I knew well enough not to think too hard about it but instead go with my intuitive sense. “Criticism,” I said.

And then, working with that, I was able to narrow it down. It wasn’t just criticism. It wasn’t just uninvited criticism. It was uninvited criticism about how I expressed myself—my words and appearance. That pointed to an old wound, heavily criticized as a child by family members as well as peers about how I told stories, how I sang, how I dressed, my hair, my weight, my teeth, my height, my intelligence.

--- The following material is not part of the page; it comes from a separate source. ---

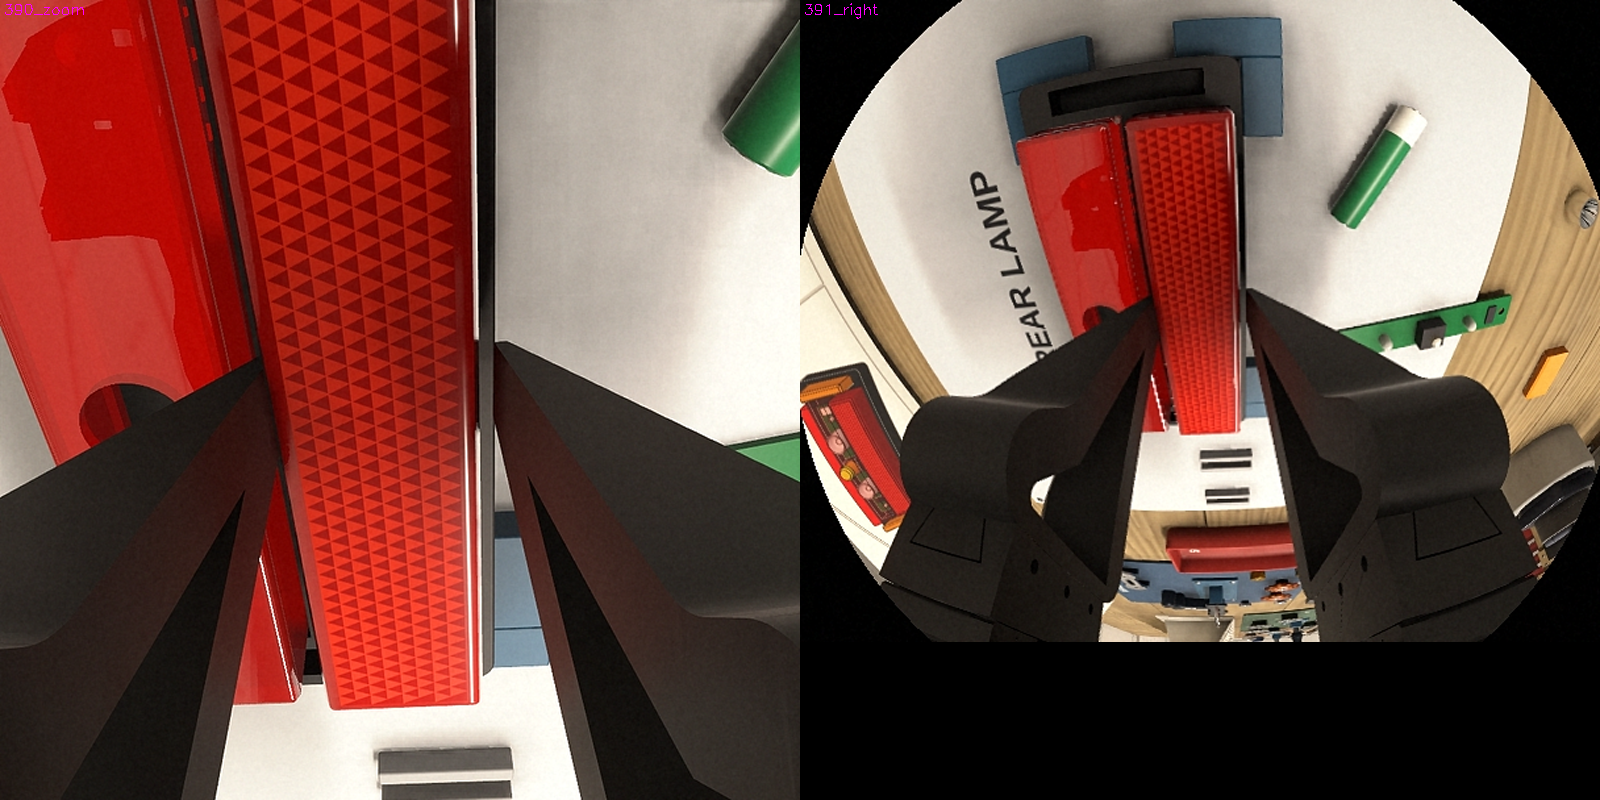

It’s as if one of my child parts got stuck as a skinny nine-year-old, deep-thinking weirdo with buck teeth, braces, long, stringy hair, and messy handwriting. A person assigned female at birth with severe body dysmorphia who talks too much, sings too much, cares too much, talks to invisible people, and spends too much time writing and daydreaming and not enough time doing chores.

That nine-year-old was convinced they were too much and not enough, all at once.

But adult-me doesn’t generally get that kind of criticism, and if I do, it’s from someone I don’t trust and don’t have room for in my life.

So, it’s not criticism that takes me out. It’s the anticipation of criticism. Because that nine-year-old is still expecting it around every corner.

What have I done in reaction to that fear, that anticipation? I silence and squash myself. I make myself small, unnoticeable, forgettable. I will even breathe so shallowly that no one can hear me, and I can barely feel it myself.

It’s almost as if I will myself not to exist anymore.

That’s no way to live. In fact, I could argue that that’s a kind of death.

When I work with my clients, we invite our soul guides in. What are soul guides? I use “soul guides” as an umbrella term to encompass spirit guides, angels/messengers, ascended masters, animal spirits, ancestors, our higher self, and the Source of All. Each one may have a different role to play in supporting us to experience what we’re here to experience.

It’s not about following their directions or doing what they say. (Real guides won’t tell you what to do; they’ll offer suggestions and defer to your free will.) Rather, it’s that our guides see us as we really are, underneath the self-criticism and shame. They see our true essence, with loving eyes, not critical ones.

Some people don’t silence and squash themselves. They make themselves bigger, better, best. It still hides the same self-criticism and shame. And their guides can see through it.

“If you saw yourselves the way we see you,” Dresden, my primary guide, said in my forthcoming book 10 Things Your Soul Guides Want You to Know: Especially If You Have Anxiety, Depression, Chronic Pain, or PTSD, “you would treat yourselves like the divine beings you are.”

It’s a process to begin accepting such a perspective. I argued for years against it, until I exhausted my arguments and came to realize that I was arguing for silencing and squashing myself. I was, in effect, betraying myself every time I shut myself down. I didn’t even need those uninvited, untrusted critics. I was doing their dirty work for them.

Elizabeth Gilbert wrote about four questions to ask in determining who earned the right to offer her criticism to which she’d listen. My guides meet all four of these criteria. My critical relatives did not. Nor does my inner critic.

Today, I’ve got that nine-year-old’s back. They grew up into a thoughtful, loving, compassionate person who still talks to invisible people, even (or especially) while doing chores. It’s time to stop silencing and squashing ourselves. It’s time to live from our whole essence.